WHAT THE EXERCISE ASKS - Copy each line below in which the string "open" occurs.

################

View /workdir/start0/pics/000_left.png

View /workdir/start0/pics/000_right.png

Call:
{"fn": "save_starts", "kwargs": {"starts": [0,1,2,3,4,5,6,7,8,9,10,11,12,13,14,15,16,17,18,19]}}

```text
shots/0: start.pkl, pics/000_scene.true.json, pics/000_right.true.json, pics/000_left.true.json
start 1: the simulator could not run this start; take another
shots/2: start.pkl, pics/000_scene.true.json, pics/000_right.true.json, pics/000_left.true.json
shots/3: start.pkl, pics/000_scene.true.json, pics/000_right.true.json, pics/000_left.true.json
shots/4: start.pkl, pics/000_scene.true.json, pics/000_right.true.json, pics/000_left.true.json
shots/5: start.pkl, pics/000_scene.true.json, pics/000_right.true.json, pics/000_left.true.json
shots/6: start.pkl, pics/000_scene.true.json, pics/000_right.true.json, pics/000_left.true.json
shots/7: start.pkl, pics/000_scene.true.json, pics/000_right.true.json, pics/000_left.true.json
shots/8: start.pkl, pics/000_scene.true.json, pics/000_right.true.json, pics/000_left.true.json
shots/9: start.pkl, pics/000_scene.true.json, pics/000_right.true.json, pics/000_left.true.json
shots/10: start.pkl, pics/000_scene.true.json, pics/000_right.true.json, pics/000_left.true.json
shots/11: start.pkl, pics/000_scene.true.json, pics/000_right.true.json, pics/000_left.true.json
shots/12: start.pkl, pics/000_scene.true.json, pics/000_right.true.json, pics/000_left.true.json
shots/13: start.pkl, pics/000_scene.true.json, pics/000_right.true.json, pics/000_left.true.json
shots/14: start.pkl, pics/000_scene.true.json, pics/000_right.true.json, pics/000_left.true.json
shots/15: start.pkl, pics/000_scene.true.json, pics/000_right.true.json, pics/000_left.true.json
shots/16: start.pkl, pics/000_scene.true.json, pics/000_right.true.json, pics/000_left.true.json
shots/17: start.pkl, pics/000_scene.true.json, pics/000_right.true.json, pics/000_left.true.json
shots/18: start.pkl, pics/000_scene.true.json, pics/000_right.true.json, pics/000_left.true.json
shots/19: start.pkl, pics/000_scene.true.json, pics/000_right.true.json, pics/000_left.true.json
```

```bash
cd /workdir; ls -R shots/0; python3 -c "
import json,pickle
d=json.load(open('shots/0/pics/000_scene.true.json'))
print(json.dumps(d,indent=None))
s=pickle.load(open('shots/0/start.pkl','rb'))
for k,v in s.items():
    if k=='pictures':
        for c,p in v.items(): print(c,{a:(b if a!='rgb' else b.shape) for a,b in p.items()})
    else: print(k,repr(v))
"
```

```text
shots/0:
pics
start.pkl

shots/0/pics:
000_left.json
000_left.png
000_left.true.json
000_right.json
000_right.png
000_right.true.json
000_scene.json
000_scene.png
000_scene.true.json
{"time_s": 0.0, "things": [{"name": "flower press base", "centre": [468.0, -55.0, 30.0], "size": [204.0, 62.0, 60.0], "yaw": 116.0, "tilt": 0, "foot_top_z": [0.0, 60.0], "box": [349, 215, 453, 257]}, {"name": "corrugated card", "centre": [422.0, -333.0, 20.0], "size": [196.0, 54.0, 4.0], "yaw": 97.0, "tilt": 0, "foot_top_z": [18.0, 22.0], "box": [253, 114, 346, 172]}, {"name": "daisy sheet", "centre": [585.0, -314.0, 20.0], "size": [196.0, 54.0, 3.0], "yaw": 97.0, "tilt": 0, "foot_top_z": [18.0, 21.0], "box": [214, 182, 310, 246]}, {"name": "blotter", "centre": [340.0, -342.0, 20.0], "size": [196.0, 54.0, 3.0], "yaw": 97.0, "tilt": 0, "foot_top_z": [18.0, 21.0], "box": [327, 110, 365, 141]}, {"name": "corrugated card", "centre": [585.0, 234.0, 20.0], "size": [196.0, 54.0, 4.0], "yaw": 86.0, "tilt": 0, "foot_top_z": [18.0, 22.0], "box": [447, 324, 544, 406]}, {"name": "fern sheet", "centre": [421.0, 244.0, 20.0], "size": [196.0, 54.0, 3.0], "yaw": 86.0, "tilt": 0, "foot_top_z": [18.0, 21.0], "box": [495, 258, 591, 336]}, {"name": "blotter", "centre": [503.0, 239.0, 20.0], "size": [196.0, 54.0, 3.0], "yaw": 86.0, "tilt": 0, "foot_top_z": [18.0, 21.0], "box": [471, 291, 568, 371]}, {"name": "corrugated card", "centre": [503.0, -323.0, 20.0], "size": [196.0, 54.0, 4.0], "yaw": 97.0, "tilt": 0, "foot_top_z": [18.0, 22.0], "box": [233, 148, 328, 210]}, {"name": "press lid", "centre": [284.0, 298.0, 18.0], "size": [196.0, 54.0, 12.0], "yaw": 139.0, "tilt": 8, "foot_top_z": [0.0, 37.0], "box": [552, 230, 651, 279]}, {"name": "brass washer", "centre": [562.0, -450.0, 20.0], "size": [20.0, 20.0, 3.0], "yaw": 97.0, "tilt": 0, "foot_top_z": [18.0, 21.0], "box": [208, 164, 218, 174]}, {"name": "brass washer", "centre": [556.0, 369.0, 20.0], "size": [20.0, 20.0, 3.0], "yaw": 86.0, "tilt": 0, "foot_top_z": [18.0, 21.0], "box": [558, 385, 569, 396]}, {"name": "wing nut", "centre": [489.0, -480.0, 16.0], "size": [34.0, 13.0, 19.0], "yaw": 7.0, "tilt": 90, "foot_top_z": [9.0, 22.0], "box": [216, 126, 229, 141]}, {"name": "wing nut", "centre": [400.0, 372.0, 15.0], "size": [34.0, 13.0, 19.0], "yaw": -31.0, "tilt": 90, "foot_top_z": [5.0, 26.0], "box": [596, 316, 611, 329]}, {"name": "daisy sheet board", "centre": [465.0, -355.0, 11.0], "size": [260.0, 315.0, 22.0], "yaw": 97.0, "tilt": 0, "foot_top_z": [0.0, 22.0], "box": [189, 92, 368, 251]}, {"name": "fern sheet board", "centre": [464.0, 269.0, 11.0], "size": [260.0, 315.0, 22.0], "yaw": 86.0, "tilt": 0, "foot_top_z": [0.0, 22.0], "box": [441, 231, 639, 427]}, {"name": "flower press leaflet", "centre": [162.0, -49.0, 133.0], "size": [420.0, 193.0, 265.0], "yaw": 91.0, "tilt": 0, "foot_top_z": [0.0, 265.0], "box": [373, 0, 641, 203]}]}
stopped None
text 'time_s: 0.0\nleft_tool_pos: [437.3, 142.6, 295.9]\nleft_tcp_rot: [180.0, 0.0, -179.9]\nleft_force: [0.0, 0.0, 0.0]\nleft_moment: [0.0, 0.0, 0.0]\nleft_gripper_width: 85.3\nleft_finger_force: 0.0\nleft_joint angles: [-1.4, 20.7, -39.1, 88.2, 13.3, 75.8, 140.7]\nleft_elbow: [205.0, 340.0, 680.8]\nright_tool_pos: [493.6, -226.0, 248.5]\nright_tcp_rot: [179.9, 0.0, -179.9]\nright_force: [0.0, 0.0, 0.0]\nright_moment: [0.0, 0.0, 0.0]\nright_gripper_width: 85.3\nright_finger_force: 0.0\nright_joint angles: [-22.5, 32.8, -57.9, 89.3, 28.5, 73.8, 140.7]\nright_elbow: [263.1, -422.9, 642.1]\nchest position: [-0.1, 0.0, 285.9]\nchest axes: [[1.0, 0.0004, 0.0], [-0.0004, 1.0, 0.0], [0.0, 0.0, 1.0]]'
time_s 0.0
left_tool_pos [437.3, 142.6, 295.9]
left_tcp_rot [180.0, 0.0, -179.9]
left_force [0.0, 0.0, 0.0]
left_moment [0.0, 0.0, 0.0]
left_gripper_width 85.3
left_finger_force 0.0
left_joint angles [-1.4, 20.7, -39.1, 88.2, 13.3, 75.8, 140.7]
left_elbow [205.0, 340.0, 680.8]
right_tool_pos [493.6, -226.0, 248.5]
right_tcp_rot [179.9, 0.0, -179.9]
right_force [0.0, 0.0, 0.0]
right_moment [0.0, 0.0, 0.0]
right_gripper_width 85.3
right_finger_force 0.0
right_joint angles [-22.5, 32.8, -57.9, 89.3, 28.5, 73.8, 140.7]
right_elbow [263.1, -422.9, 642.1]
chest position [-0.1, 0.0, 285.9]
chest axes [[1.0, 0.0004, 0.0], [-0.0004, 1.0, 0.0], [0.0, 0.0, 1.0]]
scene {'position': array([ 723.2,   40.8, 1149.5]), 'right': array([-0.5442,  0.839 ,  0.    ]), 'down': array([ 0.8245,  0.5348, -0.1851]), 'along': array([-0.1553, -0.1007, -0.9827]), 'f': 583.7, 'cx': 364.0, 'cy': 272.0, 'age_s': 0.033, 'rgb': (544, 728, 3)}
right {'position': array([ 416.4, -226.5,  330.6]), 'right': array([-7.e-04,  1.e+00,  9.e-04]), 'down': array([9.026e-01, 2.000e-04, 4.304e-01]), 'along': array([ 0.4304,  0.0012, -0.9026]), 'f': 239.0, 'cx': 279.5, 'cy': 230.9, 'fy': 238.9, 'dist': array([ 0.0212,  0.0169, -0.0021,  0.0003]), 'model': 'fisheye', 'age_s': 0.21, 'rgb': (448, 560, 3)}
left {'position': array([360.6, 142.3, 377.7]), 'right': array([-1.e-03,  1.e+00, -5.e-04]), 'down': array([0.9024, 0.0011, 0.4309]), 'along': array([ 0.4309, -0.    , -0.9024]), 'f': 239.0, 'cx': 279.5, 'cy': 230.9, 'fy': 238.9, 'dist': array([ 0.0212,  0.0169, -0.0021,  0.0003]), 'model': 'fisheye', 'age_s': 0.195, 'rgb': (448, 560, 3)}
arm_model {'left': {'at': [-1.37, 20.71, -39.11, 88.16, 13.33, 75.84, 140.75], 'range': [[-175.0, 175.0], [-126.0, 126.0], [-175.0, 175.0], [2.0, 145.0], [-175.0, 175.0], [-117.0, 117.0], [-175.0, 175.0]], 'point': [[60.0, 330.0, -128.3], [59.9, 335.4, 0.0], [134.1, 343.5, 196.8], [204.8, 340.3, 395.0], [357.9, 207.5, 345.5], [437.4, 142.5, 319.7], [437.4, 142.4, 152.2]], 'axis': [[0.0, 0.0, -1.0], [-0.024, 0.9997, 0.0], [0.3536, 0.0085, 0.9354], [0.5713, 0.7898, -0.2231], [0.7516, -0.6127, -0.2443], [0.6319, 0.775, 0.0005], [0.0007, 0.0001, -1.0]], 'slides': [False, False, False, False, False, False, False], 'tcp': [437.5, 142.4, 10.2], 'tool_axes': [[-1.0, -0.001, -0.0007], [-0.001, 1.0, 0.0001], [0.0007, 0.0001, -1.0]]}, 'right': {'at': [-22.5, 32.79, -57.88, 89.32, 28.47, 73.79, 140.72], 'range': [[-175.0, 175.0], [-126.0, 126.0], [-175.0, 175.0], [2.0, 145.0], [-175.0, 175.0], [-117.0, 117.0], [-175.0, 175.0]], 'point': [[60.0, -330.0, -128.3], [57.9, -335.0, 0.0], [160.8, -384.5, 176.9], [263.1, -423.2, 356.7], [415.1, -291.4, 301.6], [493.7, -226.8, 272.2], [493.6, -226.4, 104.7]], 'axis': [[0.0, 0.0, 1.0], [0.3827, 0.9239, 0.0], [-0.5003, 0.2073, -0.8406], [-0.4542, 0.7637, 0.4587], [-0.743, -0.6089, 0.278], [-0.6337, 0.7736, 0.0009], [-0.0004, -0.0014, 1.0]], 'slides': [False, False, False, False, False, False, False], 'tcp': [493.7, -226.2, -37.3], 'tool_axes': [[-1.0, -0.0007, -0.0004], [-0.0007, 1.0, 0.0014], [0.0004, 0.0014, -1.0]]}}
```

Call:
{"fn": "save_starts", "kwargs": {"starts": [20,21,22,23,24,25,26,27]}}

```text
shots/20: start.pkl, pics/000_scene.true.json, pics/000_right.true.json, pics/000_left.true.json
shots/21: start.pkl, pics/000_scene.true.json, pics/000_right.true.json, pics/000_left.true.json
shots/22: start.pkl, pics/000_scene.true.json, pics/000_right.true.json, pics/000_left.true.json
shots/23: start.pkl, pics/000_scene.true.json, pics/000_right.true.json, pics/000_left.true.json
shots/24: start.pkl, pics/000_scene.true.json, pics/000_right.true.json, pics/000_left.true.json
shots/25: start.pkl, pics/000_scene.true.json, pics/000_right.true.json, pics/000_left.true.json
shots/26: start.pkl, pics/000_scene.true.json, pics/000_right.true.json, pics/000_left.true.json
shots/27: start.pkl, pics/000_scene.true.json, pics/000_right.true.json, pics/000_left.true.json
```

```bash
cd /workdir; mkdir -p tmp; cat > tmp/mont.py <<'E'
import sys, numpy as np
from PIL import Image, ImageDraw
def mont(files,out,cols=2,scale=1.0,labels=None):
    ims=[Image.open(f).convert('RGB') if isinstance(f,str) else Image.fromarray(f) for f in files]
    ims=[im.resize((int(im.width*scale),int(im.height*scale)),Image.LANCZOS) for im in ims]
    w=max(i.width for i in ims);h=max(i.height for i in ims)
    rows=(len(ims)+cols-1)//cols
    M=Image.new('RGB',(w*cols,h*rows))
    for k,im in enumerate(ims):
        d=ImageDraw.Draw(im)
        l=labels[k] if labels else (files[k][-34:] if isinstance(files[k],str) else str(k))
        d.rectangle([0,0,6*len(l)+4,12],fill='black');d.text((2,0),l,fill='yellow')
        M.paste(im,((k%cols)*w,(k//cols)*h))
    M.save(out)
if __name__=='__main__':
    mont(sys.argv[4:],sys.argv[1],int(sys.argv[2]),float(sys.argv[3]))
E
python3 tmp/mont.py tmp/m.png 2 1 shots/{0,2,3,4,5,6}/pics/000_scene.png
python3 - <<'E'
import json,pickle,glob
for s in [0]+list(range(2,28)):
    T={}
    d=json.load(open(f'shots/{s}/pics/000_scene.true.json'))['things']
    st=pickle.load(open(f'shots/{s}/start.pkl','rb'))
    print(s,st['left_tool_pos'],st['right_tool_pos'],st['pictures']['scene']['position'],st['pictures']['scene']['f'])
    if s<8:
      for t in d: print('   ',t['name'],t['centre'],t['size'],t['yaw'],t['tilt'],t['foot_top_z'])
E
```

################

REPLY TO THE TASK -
d=json.load(open('shots/0/pics/000_scene.true.json'))
s=pickle.load(open('shots/0/start.pkl','rb'))
    ims=[Image.open(f).convert('RGB') if isinstance(f,str) else Image.fromarray(f) for f in files]
    d=json.load(open(f'shots/{s}/pics/000_scene.true.json'))['things']
    st=pickle.load(open(f'shots/{s}/start.pkl','rb'))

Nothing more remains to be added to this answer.